漢方では、更年期の症状は「腎」と「肝」の病気と考えています。漢方で言う「腎」は腎臓のはたらきと内分泌や泌尿生殖器系のはたらきがあると言われ、「肝」は肝臓のはたらきと自律神経を調節するはたらきがあると考えられています。更年期には、老化による「腎」のはたらきの低下やストレスによる「肝」のはたらきが低下し、さまざまな精神症状や身体症状が現れやすくなります。
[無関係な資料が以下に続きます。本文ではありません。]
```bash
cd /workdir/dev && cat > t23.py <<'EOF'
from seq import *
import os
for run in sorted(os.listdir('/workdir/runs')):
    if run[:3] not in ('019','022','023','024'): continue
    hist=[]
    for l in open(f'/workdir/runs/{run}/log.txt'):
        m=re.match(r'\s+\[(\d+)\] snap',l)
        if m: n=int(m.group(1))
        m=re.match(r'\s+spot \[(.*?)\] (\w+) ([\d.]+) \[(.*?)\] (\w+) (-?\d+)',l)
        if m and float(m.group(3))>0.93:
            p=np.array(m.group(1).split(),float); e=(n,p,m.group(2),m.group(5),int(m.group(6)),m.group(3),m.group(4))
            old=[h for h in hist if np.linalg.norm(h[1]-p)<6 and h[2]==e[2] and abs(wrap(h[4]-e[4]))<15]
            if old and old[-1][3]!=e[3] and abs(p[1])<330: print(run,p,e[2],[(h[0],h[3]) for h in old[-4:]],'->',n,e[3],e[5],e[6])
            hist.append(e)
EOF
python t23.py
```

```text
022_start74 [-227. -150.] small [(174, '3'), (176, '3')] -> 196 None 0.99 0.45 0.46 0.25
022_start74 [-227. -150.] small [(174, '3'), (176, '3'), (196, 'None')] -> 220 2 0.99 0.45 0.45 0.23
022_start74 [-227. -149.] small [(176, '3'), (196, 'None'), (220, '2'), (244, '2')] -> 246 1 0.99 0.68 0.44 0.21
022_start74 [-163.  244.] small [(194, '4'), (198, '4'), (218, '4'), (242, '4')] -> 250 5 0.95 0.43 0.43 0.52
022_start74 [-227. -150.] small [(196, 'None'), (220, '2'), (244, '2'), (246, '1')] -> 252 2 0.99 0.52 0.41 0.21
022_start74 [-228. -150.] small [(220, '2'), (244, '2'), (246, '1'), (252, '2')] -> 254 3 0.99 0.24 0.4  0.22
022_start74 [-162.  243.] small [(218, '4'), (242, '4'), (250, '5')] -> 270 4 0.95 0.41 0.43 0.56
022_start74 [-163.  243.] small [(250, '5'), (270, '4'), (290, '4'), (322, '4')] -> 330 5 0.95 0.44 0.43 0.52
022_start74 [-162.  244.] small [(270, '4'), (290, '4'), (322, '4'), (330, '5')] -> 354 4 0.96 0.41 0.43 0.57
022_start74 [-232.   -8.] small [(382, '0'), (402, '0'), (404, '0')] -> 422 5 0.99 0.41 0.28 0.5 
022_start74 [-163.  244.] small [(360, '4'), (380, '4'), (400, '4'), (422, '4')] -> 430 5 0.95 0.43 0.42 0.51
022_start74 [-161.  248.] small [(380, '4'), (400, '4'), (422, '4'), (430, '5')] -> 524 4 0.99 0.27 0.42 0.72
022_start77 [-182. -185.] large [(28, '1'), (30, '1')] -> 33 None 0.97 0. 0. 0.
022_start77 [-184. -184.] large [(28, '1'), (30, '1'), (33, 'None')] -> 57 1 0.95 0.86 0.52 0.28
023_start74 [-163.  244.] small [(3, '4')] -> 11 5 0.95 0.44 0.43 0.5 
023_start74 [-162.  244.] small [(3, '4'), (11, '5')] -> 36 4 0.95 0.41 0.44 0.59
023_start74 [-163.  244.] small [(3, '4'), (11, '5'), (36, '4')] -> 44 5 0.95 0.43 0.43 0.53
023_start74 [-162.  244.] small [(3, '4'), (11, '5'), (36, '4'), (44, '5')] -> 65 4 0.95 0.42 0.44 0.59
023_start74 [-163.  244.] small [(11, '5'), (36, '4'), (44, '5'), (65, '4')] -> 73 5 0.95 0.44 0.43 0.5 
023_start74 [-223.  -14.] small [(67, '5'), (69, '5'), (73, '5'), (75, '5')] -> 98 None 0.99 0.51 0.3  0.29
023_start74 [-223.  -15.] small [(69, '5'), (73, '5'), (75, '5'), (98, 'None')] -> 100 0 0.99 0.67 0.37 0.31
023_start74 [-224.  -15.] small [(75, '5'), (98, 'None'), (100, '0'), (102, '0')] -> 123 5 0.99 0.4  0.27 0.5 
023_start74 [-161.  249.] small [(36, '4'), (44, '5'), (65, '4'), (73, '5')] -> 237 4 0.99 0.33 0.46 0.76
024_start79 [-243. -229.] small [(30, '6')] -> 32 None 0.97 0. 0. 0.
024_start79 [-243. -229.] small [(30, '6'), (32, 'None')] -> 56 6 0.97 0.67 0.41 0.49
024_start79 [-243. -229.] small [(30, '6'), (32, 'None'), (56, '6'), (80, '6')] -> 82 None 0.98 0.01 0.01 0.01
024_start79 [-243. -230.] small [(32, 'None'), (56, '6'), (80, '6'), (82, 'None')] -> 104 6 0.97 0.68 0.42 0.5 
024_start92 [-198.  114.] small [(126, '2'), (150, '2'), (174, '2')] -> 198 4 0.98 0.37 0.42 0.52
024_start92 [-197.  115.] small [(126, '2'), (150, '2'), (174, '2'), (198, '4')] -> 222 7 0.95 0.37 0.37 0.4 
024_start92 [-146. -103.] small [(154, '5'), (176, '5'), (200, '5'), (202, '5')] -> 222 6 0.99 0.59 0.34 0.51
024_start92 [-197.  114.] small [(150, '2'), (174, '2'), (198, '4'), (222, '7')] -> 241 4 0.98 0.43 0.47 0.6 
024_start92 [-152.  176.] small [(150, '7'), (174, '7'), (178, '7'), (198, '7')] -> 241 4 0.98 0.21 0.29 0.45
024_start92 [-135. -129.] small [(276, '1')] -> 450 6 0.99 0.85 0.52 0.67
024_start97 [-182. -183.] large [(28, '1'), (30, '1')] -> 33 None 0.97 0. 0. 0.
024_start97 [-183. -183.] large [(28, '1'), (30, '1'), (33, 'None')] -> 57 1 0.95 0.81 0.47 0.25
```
また、漢方では、更年期症状ののぼせ、ほてりの原因は、“精”を宿す、「腎(じん)」が関わると考えられています。「精(せい)」とは、生命エネルギーのことを指します。精は腎に収められているため、「腎精(じんせい)」「腎陰(じんいん)」などとも呼ばれます。精は食事を摂ることで作られる「気」や「血」の一部が生まれ変わったもので、生命活動を営む上で消費されていきますが、日々補充もされていきます。年齢をかさねると、いわゆる肉体の衰え、腎精不足によるのぼせ、ほてり、などの症状があらわれてきます。人は腎精が不足すると手足がほてるという性質をもちます。そうした症状に適した漢方薬が「六味丸(ろくみがん)」です。その「六味丸」をベースに、知母、黄柏を加えたものが「知柏地黄丸」です。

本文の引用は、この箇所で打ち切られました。